Truffaut, ante un amado espejo
El dibujante Steinberg dibujaba personajes que se dibujan a sí mismos. Truffaut, en sus meditaciones, se pregunta un día qué es lo que se ve cuando un espejo se enfrenta a otro espejo, y se inmiscuye, y coloca una cámara detrás de la cámara. La noche americana es la autobiografía de una película y, en cierto modo, el ejercicio de autocontemplación irónica que, según explican algunos psiquiatras, si bien no cura la neurosis, la describe.Un rodaje es una fiebre, un latido, un stress. El Truffaut niño, el Truffaut, por lo mismo, pedagogo, hurga proustiano en las tripas de su juguete favorito y, ante el sabor de un bocadillo devorado sin ganas entre dos tomas, parte a la búsqueda de ese tiempo ímposible, de ese tiempo recuperado que es el cine como taller de laminación de imágenes en frío. La noche americana es la historia predilecta de todos esos cinéfilos que lo soportan todo excepto que los personajes le cuenten su vida. Aquí no hay tiempo para la recreación, el contraluz, el matiz y el do de pecho. Es un frenesí contra reloj y una borrachera de ritmo.

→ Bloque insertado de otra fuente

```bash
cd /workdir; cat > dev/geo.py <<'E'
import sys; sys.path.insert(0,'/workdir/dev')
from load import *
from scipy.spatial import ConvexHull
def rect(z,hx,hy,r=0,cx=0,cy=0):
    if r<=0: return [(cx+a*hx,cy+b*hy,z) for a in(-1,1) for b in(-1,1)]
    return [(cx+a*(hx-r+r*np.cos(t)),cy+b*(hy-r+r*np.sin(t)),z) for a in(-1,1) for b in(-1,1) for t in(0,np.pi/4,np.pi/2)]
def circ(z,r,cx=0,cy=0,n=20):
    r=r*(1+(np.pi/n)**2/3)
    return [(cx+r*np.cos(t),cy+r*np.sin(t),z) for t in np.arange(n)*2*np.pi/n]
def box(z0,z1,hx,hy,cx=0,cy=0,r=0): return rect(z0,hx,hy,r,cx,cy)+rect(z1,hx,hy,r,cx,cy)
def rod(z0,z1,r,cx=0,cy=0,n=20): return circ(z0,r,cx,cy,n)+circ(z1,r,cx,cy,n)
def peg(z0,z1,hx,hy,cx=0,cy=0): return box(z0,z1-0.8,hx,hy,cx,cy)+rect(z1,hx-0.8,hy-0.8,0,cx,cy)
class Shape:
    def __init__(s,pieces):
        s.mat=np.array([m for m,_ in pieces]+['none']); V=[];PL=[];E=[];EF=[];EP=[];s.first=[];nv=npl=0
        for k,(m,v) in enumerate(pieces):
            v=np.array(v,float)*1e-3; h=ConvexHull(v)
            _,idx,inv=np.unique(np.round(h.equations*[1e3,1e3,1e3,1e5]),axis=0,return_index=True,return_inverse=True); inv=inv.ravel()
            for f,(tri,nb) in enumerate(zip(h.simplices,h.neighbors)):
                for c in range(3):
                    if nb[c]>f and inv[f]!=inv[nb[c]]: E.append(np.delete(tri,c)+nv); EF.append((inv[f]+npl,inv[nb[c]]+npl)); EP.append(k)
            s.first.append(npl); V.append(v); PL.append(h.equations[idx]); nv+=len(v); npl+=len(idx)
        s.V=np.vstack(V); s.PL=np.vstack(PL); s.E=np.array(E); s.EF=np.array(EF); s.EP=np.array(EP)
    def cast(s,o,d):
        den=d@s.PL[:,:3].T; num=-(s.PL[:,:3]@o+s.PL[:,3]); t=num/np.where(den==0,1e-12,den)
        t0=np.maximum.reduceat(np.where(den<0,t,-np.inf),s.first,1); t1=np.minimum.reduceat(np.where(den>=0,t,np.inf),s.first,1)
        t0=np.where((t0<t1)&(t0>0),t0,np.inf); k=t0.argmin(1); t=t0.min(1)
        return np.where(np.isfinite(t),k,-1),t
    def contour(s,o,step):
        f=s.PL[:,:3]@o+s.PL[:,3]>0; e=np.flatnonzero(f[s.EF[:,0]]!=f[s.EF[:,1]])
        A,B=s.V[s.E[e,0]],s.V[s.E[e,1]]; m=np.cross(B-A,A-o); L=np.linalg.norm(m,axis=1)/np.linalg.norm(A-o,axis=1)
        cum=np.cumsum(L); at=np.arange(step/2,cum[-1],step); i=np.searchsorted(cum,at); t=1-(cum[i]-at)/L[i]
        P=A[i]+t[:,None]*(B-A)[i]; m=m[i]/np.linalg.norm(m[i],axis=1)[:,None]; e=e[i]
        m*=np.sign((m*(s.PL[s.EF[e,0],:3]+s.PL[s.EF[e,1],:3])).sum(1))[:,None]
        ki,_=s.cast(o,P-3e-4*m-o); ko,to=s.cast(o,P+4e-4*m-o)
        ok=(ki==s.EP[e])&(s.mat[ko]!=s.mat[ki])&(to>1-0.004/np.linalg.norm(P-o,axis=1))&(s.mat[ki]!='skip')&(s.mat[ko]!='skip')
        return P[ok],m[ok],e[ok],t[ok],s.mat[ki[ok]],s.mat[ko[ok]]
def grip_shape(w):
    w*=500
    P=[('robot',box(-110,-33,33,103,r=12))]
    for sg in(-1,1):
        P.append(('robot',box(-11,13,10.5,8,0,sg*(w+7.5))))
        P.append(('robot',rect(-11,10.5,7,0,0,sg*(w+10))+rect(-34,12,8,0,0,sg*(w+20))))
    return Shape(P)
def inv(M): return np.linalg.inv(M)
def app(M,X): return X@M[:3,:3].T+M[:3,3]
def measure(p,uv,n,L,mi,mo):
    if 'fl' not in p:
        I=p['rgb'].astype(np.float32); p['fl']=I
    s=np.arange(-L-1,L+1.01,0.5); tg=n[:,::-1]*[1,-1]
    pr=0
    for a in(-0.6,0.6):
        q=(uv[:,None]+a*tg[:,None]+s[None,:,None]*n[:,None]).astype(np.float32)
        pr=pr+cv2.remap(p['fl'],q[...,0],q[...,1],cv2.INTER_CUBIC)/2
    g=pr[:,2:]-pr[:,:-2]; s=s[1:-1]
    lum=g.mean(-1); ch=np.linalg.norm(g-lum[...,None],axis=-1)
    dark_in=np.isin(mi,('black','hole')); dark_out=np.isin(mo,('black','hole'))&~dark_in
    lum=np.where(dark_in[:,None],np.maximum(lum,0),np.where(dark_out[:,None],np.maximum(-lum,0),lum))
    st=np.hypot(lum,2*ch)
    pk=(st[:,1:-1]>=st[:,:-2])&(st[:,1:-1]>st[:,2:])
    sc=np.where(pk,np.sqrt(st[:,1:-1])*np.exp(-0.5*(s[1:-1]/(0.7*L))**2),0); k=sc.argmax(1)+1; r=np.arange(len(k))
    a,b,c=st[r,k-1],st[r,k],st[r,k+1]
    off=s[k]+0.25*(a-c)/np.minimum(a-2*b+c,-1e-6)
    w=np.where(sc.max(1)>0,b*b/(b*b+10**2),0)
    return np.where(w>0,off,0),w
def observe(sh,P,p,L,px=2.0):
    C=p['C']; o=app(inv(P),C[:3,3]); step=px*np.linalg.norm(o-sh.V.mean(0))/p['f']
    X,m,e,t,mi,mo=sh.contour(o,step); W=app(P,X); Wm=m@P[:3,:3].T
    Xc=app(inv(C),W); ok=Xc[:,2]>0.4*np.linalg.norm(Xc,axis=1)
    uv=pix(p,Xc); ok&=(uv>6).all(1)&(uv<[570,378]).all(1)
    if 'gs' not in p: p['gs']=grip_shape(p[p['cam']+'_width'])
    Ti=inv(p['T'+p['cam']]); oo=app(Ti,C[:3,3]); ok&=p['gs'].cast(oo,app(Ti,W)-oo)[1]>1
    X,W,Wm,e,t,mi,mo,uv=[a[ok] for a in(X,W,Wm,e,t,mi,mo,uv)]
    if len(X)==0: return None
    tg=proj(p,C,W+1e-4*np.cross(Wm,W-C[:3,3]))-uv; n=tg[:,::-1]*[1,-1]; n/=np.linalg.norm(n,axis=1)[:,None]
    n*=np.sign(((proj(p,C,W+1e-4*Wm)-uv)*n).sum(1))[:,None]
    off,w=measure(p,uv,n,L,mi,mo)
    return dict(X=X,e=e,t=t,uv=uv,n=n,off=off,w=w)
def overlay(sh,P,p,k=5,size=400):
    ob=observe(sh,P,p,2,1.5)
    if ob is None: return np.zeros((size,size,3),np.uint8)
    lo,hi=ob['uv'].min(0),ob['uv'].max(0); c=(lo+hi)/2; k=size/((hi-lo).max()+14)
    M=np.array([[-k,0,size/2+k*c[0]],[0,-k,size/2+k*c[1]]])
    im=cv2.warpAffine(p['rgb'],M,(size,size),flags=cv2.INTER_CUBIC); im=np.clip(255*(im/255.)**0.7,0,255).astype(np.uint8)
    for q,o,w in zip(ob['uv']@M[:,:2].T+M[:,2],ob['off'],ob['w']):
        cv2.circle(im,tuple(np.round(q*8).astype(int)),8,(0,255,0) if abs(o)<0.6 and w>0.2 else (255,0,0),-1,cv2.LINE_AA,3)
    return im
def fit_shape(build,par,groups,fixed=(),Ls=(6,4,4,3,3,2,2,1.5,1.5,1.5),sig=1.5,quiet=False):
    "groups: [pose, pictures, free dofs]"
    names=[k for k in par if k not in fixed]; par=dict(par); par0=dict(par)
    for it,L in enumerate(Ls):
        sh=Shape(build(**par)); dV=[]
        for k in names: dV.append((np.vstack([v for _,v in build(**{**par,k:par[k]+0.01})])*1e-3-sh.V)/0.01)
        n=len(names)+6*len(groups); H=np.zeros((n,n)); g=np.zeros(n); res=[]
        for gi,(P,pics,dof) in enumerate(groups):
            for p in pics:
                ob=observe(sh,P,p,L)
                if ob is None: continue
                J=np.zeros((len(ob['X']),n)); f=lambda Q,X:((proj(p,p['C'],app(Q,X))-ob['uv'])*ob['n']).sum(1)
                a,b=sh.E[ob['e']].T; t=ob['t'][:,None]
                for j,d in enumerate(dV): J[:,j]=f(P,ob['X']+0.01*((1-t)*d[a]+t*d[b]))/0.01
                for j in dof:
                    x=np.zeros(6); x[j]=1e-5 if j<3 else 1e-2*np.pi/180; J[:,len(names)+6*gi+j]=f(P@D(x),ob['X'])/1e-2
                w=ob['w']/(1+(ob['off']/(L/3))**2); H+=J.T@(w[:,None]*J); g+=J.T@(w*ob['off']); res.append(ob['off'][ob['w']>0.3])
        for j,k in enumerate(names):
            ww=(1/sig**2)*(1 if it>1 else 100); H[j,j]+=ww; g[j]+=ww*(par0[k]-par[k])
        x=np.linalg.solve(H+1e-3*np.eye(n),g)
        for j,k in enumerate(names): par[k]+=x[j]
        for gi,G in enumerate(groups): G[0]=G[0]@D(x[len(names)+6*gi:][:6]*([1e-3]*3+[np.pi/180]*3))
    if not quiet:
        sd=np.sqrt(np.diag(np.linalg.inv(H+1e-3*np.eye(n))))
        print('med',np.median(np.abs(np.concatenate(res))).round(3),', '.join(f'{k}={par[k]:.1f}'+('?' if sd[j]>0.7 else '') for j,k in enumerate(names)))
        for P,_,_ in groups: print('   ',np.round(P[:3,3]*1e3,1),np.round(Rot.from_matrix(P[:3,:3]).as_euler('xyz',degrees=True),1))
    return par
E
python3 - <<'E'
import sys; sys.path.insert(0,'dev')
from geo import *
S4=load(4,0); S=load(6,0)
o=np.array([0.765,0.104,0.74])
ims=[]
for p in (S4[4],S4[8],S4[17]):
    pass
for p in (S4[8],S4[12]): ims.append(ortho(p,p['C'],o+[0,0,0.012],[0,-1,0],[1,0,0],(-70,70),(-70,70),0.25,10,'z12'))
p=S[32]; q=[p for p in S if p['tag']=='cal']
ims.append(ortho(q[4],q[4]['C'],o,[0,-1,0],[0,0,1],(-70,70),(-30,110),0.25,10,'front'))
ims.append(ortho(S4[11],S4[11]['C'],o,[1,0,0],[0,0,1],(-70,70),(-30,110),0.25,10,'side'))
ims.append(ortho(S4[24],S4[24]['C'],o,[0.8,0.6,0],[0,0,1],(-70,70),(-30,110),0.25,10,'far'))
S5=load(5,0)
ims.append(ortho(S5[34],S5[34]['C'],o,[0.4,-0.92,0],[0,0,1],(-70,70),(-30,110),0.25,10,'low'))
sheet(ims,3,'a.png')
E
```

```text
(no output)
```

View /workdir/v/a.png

Los alegatos de Truffaut siempre estuvieron muy claros. En La noche americana palpita, sin embargo, neblinoso, un querer explicarse a sí mismo, una necesidad de extroversión del yo para poderse ver de espaldas, vendido, vencido y ofreciendo el lado malo del semblante.
En suma, un grito que podríamos sintetizar como: esto es lo que nosotros, la gente del cine, hacemos; no es tan fácil como pensáis y, al contrario de lo que vuestros cerebros petulantes consideran, no lo podéis hacer vosotros, no está al alcance de cualquiera. Truffaut lanza al viento quieto de la sala a oscuras el atestado de lo que cuesta trascender desde la butaca hasta el plató, desde la página de crítica hasta el motivo de ésta.